他にもボブ・ディラン、スティビー・ワンダー、エルトン・ジョンなど盛りだくさん。
これで英語力も身に付けば言うことなしなんだけど・・・(;´▽`A`` ザンネン
映画「アメリカの夜」
フランソワ・トリフォー監督。自身も出演してます。
アメリカの夜とは映画業界用語で、昼間撮影中にカメラに特殊なフィルターをかけて夜の雰囲気を出す手法で、ハリウッドから広まったのでそう呼ばれるようになったそうです。
内容は映画撮影現場のメイキングスタイルで、実話のエピソードを交えながら監督の苦悩が描かれています。
女に振り回されて自分勝手な俳優やセリフ覚えが悪いアル中気味の女優。
個性的な役者をなだめすかし、おだてながら演技指導して臨機応変に対応に撮影スケジュールをこなしていく。
そしてスタッフへのもろもろの指示、プロデューサーと日程や契約などの調整などの決済をはさばきながら順調に撮影が進むよう気を使う。無事撮り終えるか、出来上がった後の世間の評判どうだろうか、などの不安からか眠れない夜が続いたりもします。
そんな大変な思いをしても監督を辞めずに映画を撮り続ける理由は映画を心から愛しているから
その一言につきます。
少年時代好きだった映画「市民ケーン」への憧れ、熱い想いがこの監督の原点なんだと思 います。
映画好きには裏事情がかいま見えて楽しい作品です。
映画「エリザベス・ゴールデンエイジ」
エリザベス1世時代のイギリス円熟期。
国民の敬愛を受けつつ、強国スペインや従姉妹メアリーとの確執、宗教問題、自身の結婚問題、そして淡い恋・・・
イイ男の出現と恋の予感、女王暗殺未遂、敵国スペインとの戦争と勝利。ドラマチックに盛り上がってもよさそうなのに、物語は流しそうめんのようにするするーっと進んでしまってます。
一番の見せ場であるスペイン無敵艦隊に勝利するシーンもそこそこに迫力はあるけど映画の世界に引き込まれることなく、「これ全部CGじゃないよね~?ここらへんは実写かな?」などと余計な感想が頭をよぎってしまいました。
主演のケイト・ブランシェットは前作「エリザベス」からすっかり威厳や貫禄が板についた女王を演じていますが、どちらかというと一人の女性として苦悩する姿の方に重点をおいて物語は展開していきます。
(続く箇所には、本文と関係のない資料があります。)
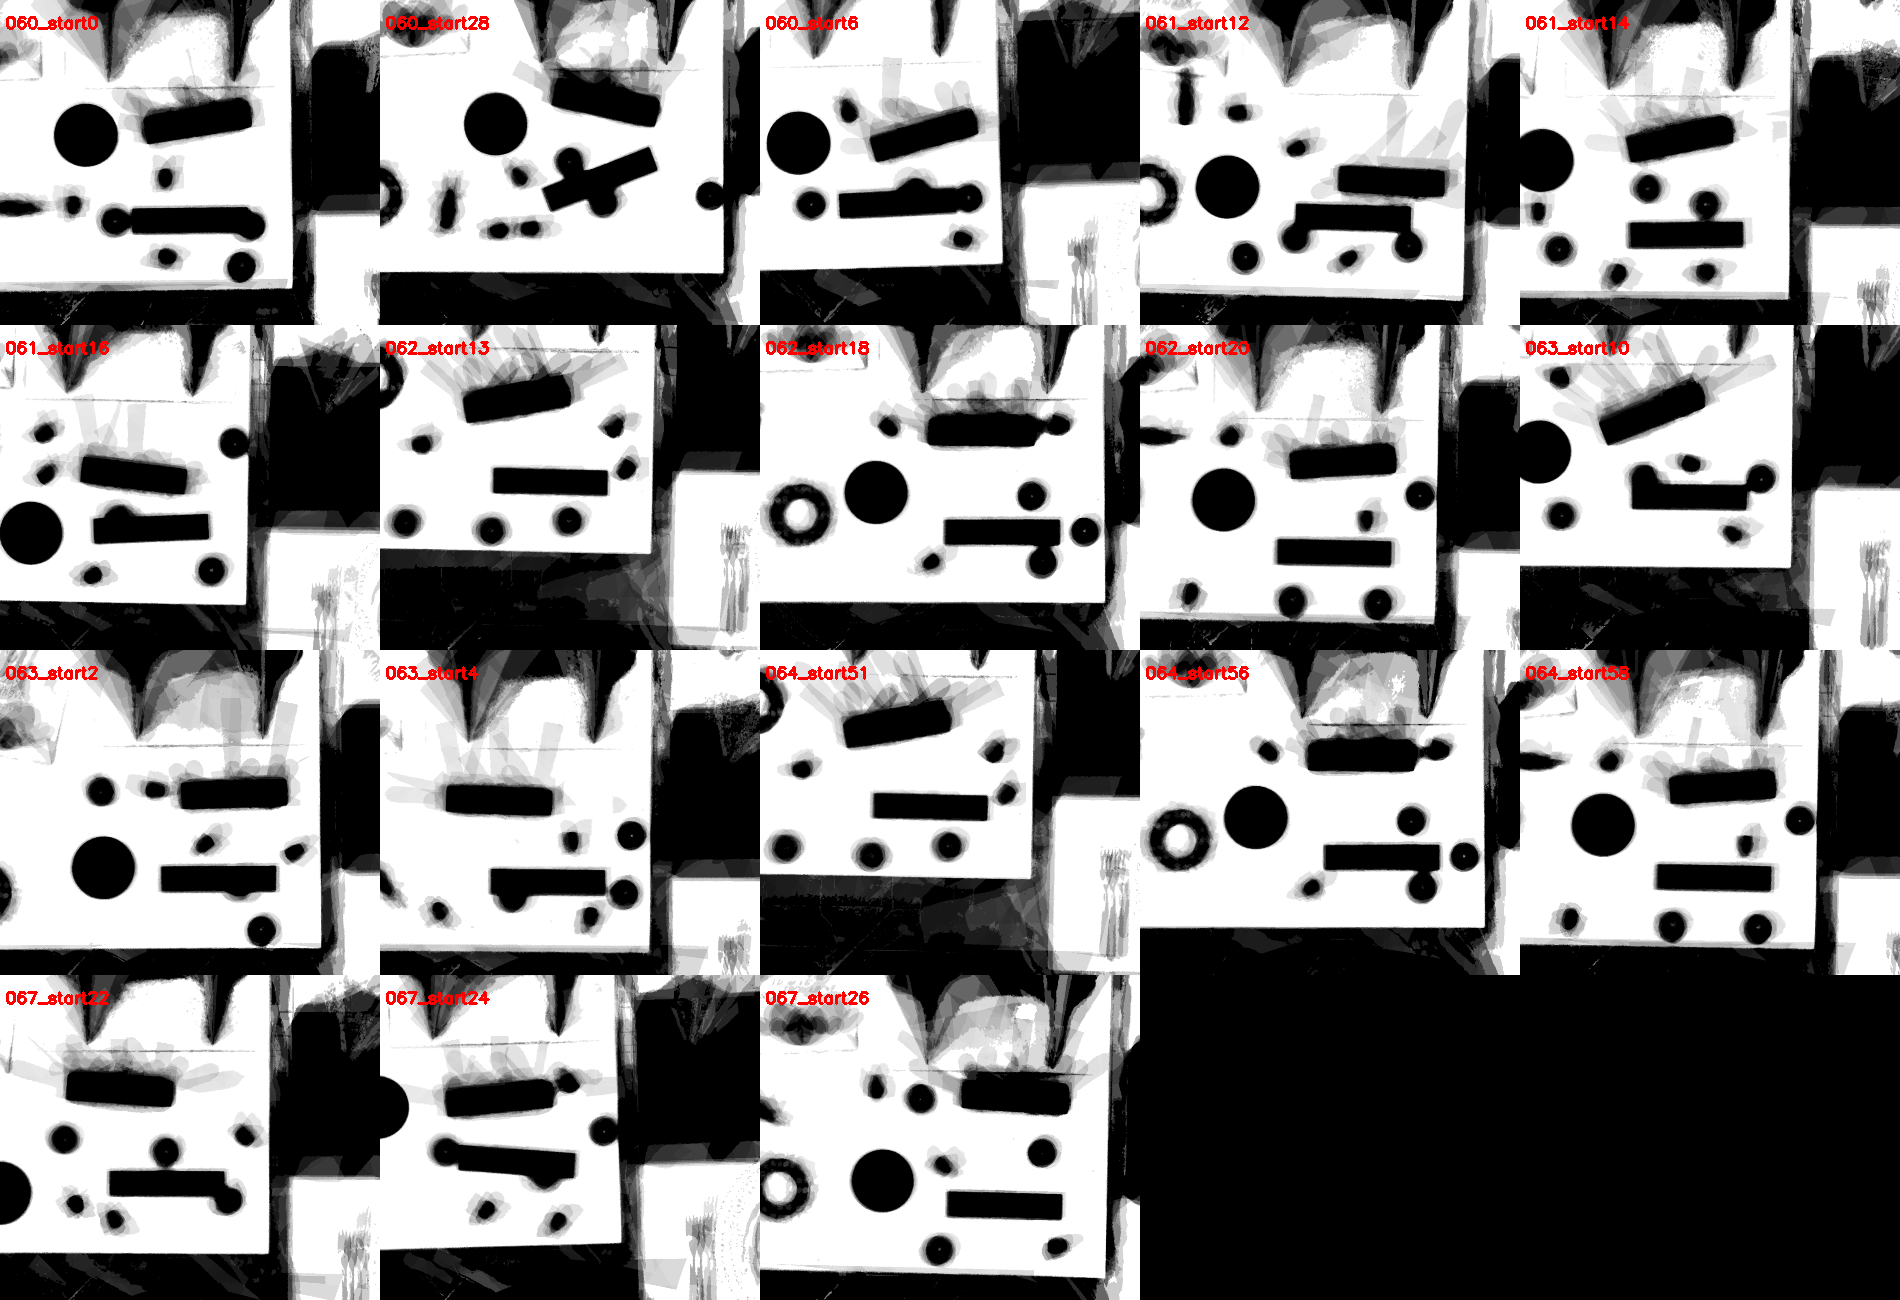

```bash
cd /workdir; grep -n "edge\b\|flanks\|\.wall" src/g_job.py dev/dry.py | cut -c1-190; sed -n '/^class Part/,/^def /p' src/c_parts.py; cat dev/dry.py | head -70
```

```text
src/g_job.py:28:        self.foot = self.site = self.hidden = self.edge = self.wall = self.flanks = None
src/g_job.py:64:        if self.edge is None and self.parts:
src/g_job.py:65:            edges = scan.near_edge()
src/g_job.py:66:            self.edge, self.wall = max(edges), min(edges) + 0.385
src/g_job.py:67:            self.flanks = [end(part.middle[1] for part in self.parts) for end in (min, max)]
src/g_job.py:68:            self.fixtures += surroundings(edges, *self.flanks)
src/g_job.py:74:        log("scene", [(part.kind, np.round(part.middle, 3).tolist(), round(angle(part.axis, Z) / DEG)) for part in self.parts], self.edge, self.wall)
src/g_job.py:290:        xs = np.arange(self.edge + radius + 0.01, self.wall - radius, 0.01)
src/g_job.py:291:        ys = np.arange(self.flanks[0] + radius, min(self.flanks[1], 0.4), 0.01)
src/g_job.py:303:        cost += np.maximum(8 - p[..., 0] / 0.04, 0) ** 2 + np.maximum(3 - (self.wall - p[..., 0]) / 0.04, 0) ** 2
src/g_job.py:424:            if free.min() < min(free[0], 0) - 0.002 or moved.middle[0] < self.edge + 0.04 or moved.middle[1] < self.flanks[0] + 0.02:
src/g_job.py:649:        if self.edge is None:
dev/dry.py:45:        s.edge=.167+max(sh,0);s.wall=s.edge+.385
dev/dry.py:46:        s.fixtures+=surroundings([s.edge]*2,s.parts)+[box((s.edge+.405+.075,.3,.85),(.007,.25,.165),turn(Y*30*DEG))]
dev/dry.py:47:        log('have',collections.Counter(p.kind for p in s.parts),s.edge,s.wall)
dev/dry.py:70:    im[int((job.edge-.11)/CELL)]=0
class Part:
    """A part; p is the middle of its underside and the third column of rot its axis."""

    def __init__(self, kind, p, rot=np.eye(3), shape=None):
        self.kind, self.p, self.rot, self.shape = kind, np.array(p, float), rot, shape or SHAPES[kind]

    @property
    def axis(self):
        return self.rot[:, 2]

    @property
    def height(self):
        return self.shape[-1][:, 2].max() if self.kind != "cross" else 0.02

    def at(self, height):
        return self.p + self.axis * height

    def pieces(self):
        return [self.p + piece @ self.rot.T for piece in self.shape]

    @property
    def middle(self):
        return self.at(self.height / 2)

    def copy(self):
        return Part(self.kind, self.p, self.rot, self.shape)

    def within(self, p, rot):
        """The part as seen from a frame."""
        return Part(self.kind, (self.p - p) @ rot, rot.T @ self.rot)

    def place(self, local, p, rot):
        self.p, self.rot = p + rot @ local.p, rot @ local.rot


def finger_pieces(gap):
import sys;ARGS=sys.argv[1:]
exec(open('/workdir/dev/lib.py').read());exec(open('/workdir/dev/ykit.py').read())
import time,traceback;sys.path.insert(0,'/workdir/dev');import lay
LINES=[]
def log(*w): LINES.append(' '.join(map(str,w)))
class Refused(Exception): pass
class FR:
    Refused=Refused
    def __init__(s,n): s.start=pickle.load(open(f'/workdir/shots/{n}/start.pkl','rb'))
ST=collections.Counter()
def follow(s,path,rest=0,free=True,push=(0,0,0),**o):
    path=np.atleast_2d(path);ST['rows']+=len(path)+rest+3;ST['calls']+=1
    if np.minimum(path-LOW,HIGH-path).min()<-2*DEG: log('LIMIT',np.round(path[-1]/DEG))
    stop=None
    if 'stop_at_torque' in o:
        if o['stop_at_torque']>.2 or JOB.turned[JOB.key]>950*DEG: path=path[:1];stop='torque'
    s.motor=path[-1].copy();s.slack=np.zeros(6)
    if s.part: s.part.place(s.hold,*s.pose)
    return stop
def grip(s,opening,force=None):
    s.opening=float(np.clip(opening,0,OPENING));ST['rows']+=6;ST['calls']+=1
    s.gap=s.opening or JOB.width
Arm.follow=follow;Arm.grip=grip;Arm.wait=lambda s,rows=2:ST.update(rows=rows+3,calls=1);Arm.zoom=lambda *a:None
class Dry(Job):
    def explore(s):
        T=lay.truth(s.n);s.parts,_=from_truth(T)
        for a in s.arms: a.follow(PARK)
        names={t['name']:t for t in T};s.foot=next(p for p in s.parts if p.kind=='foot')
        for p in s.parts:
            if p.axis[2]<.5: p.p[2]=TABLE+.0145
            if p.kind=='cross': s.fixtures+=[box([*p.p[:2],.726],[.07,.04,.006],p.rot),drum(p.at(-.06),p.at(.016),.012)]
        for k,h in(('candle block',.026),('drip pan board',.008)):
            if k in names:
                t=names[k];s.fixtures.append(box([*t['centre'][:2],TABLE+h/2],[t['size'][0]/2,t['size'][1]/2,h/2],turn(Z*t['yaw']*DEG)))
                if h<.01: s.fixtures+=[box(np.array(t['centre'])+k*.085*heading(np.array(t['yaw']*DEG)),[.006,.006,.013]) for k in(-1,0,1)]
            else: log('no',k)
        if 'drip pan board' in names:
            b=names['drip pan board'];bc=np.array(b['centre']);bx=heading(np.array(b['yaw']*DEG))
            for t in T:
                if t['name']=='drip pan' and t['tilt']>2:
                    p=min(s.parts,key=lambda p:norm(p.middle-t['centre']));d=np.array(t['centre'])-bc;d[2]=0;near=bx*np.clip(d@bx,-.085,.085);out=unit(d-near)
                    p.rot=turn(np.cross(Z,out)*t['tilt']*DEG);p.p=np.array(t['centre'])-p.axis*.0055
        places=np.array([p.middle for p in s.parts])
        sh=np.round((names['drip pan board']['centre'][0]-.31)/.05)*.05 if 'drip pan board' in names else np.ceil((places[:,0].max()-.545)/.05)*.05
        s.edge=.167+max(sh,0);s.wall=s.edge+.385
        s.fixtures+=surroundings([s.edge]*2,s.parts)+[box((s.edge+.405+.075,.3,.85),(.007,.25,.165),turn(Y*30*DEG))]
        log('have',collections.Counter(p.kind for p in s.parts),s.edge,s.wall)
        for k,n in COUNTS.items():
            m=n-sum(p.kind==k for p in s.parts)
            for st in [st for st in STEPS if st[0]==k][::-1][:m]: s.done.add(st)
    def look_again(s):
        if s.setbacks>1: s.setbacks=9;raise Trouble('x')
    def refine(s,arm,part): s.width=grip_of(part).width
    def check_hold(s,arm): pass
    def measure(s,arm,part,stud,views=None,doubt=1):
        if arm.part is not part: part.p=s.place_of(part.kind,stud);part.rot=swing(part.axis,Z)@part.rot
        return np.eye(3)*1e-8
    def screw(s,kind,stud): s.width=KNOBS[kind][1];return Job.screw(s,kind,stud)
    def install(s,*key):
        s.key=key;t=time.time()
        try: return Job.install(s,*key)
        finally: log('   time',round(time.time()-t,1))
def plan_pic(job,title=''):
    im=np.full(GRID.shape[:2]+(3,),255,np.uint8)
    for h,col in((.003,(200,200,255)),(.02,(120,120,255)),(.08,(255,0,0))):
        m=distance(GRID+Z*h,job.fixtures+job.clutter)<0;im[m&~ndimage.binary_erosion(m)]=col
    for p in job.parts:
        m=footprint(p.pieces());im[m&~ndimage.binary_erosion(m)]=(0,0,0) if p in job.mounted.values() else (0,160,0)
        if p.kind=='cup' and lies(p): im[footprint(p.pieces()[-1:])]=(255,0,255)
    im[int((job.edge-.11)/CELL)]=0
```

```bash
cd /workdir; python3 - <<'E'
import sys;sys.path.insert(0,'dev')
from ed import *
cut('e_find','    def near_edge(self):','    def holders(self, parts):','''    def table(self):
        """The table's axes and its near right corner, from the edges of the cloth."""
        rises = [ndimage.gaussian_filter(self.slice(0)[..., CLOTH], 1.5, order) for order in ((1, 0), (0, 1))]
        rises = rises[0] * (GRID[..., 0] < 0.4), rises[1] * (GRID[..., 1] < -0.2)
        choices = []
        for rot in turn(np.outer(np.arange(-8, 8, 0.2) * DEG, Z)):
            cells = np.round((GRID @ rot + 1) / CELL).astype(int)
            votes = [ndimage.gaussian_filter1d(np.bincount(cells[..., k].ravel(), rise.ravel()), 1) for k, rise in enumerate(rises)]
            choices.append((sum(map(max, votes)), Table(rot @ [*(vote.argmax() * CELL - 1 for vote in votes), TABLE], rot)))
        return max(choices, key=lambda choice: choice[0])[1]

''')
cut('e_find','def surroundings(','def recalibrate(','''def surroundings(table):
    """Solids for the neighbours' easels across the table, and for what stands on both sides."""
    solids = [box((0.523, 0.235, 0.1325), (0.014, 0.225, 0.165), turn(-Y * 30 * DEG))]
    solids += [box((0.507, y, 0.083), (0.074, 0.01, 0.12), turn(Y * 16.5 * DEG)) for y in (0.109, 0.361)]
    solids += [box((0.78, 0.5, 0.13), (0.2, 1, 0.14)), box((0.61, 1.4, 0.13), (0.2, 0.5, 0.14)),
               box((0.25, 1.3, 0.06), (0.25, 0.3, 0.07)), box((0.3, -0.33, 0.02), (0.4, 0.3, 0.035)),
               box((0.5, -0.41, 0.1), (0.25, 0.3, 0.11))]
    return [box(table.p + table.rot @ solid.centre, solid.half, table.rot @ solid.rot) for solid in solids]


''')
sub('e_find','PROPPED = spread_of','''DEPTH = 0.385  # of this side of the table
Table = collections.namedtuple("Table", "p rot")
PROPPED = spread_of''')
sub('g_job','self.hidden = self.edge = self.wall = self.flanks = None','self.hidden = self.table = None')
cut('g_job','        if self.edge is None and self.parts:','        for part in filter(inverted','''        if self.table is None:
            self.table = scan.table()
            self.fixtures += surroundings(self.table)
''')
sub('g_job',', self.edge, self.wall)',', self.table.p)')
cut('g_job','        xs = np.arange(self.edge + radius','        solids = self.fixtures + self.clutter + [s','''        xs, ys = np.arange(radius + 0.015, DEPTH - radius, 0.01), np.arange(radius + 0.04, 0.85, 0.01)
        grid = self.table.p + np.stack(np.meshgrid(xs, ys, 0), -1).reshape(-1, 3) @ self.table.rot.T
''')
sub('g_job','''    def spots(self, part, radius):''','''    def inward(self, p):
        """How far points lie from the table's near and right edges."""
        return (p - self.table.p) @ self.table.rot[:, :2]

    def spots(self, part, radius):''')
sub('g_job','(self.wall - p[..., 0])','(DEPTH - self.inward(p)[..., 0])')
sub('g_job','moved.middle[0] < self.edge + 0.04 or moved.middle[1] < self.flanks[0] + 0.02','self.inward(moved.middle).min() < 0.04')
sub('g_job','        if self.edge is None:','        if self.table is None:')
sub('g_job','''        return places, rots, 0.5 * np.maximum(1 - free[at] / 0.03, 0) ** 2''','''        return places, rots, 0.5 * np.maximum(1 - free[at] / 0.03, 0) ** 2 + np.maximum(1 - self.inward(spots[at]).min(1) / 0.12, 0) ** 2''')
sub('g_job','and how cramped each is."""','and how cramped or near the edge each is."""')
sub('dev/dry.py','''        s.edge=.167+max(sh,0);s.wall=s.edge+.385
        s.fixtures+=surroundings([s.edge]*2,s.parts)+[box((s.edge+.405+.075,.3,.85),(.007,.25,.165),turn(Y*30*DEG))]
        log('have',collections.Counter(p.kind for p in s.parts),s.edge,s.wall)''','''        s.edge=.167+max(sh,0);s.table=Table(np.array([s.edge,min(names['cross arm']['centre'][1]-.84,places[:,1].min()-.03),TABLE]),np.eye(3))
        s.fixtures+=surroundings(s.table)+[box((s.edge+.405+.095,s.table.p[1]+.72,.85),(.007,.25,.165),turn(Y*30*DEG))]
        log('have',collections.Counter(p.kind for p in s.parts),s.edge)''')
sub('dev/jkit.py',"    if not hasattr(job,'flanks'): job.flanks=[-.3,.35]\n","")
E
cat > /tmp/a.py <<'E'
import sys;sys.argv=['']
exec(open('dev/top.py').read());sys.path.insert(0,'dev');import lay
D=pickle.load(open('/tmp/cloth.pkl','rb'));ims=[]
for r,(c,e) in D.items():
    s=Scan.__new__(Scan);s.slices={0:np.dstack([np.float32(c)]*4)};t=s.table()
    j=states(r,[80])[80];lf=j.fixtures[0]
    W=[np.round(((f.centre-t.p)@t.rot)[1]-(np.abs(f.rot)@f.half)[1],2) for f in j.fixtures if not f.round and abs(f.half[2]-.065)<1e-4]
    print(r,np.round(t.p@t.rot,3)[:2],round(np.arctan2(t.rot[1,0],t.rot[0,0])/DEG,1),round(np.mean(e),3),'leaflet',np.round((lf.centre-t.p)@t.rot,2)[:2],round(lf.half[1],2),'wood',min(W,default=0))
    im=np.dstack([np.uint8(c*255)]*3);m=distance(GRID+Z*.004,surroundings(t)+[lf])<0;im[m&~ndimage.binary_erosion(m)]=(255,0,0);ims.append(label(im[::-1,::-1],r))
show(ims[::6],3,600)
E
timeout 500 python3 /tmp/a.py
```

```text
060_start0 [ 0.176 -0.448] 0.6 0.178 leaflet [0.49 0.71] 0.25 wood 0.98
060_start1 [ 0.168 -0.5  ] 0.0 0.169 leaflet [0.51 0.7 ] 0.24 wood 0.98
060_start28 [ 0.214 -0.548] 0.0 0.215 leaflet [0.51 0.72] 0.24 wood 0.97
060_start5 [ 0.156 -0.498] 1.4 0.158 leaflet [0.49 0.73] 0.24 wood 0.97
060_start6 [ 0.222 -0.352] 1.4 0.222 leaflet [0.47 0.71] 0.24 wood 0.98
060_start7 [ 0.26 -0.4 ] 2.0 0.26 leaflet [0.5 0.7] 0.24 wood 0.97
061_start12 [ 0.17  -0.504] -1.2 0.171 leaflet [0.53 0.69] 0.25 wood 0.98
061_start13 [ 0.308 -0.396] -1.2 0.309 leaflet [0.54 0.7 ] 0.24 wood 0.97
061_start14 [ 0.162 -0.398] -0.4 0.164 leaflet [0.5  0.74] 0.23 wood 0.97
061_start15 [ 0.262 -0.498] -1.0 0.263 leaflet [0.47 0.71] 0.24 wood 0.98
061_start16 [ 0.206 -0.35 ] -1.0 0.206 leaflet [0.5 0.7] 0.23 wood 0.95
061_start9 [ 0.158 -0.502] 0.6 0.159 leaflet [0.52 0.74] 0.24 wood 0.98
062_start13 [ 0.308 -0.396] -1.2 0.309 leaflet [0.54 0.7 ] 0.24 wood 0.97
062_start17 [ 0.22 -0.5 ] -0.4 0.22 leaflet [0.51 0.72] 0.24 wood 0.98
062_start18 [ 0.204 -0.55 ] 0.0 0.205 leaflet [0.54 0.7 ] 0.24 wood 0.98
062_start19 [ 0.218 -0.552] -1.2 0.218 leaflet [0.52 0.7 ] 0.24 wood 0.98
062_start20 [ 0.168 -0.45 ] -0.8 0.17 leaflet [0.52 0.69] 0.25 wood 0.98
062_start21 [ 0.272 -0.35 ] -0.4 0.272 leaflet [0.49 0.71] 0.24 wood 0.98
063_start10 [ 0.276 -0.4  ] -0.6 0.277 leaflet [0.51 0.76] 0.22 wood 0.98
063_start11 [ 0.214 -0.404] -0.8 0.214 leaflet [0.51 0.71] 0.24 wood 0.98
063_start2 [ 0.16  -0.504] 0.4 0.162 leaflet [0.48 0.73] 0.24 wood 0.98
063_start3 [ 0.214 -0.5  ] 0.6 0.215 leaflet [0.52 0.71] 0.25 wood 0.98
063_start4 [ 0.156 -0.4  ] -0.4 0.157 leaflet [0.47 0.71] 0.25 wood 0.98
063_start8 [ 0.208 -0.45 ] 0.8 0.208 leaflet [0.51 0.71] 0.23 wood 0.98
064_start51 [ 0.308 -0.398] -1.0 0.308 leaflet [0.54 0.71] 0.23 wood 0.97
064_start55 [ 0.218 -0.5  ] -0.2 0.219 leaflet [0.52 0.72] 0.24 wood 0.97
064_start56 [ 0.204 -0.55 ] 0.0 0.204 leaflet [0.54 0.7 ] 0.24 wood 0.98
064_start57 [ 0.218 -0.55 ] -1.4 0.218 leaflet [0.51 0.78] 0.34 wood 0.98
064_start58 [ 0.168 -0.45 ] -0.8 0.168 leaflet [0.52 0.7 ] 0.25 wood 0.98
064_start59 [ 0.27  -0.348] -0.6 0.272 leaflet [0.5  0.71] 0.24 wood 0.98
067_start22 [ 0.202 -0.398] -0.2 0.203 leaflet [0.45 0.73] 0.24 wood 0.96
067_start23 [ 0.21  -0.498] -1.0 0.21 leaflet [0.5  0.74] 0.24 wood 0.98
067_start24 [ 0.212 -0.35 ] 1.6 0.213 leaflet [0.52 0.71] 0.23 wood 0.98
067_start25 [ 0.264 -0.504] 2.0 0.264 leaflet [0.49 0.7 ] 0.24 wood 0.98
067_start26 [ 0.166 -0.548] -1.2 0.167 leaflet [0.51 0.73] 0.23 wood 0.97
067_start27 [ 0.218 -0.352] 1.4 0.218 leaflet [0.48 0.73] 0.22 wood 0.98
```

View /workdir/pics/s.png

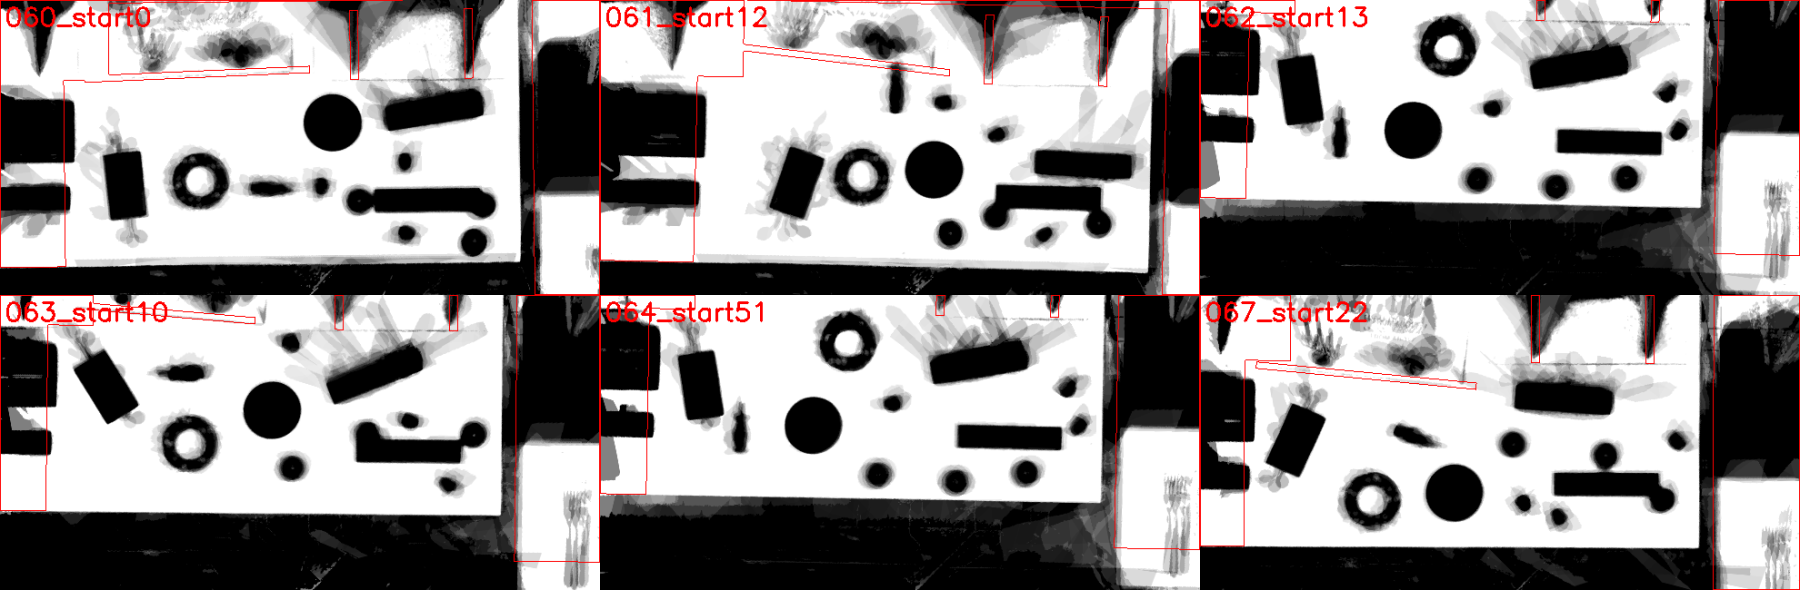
そしてもう一人のエリザベス、彼女は女王の侍女ですが、こちらは結婚し子供を設けて女王が得られなかった女としての幸せを手にいれます。二人のエリザベス、一方は自分の子を産み育て、もう一方は英国民の母として生きる人生を歩みます。
でもそれもいまいち・・・って感じです(-"-;A
個人的にはもっと歴史大作に仕上げてもらいたかった。
BOOK「爆笑問題の日本原論」
漫才師 爆笑問題が初めて出版したネタ本です。
95年、地下鉄サリン事件などオウム裁判など今も記憶に残っている大きな事件から尾崎豊の謎の死みたいな言われてみればそんなこともあったな~というニュースをネタを活字にしています。
電車の中で読んでいて、笑いをこらえるのが大変でした。
ちょっとこれはキツイな~というのもありますが、基本的にバカバカしくて思わず笑ってしまうものばかりです。
例えば犬猫繁殖販売業者S氏がお客から多額の現金をだまし取った挙句、殺人を犯していたという95年1月におきた愛犬家連続殺人事件。一部割愛して引用させてもらうと
田中がまず、「S氏は猛獣の扱いに関しては天才的にうまかったって話だよね。」と話を振り、
そして太田が、地元じゃ「黒いムツゴロウ」と言われてたんでしょ。
もしS氏とムツゴロウさんが戦ったら、どっちが勝つんだろうな?
「動物の鉄人」とかいって、制限時間内に猛獣を手なずけた方が勝ち、という番組作ったらヒットするぜ。
「本日のテーマはトラ!」と発表するとスタジオ中央に獰猛なトラが出てきて、
ムツゴロウさんがニヤニヤ笑いながらそのトラの口の中に自分の頭を突っ込んで手なずけたりして![]()
と、ボケを返します。
ちょうどその頃「料理の鉄人」という料理バトル番組が流行っていたんですよね。
読んでいてその「動物の鉄人」を想像したら笑いが止まらなくなっちゃった( ´艸`)
こんな調子で全編漫才形式で繰り広げられています。